Aquí está lo que cuenta Postman:

Aquí, me gustaría dar sólo un ejemplo de cómo la tecnología crea nuevas concepciones de lo que es real y, en el proceso, socava concepciones antiguas. Me refiero a la práctica aparentemente inofensiva de la asignación de grados o calificaciones a las respuestas que los estudiantes dan en los exámenes. Este procedimiento parece tan natural a la mayor parte de nosotros que difícilmente nos damos cuenta de su significado. Puede que incluso nos resulte difícil imaginar que el número o la letra es una herramienta o, si se quiere, una tecnología, y menos aún que, cuando utilizamos tal tecnología para juzgar el comportamiento de alguien, hemos hecho alguna cosa peculiar. En efecto, la primera instancia de clasificación del trabajo de los estudiantes se produjo en la Universidad de Cambridge en 1792 por sugerencia de un tutor llamado William Farish. Nadie sabe mucho acerca de William Farish, no más que un puñado de personas ha oído hablar de él.
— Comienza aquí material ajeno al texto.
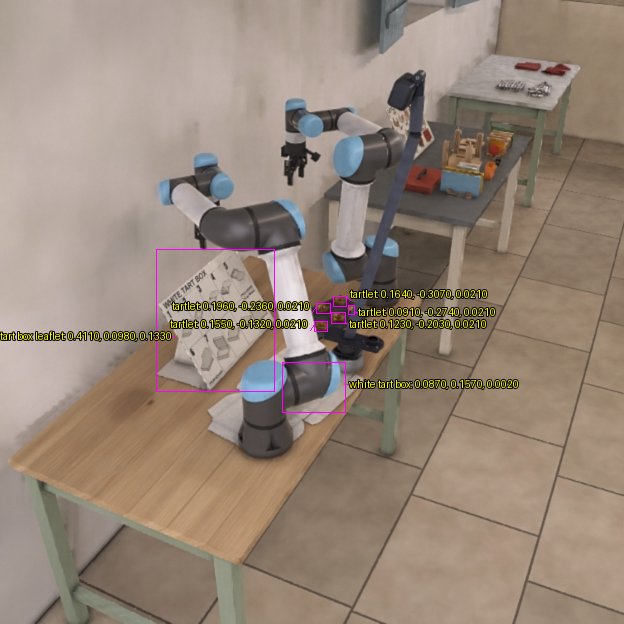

Y sin embargo, su idea de que un valor cuantitativo debería ser asignado a los pensamientos humanos fue un paso importante hacia la construcción de un concepto matemático de la realidad. Si se puede dar un número a la calidad de un pensamiento, entonces un número puede ser dado a las cualidades de misericordia, amor, odio, belleza, creatividad, inteligencia, incluso a la cordura misma. Cuando Galileo dijo que el lenguaje de la naturaleza está escrito en las matemáticas, no tenía intención de incluir los sentimientos, o los logros o revelaciones humanas. Pero la mayoría de nosotros estamos ahora dispuestos a incluir estas cosas. Nuestros psicólogos, sociólogos y educadores encuentran prácticamente imposible hacer su trabajo sin números. Creen que sin números no pueden adquirir o expresar conocimiento auténtico.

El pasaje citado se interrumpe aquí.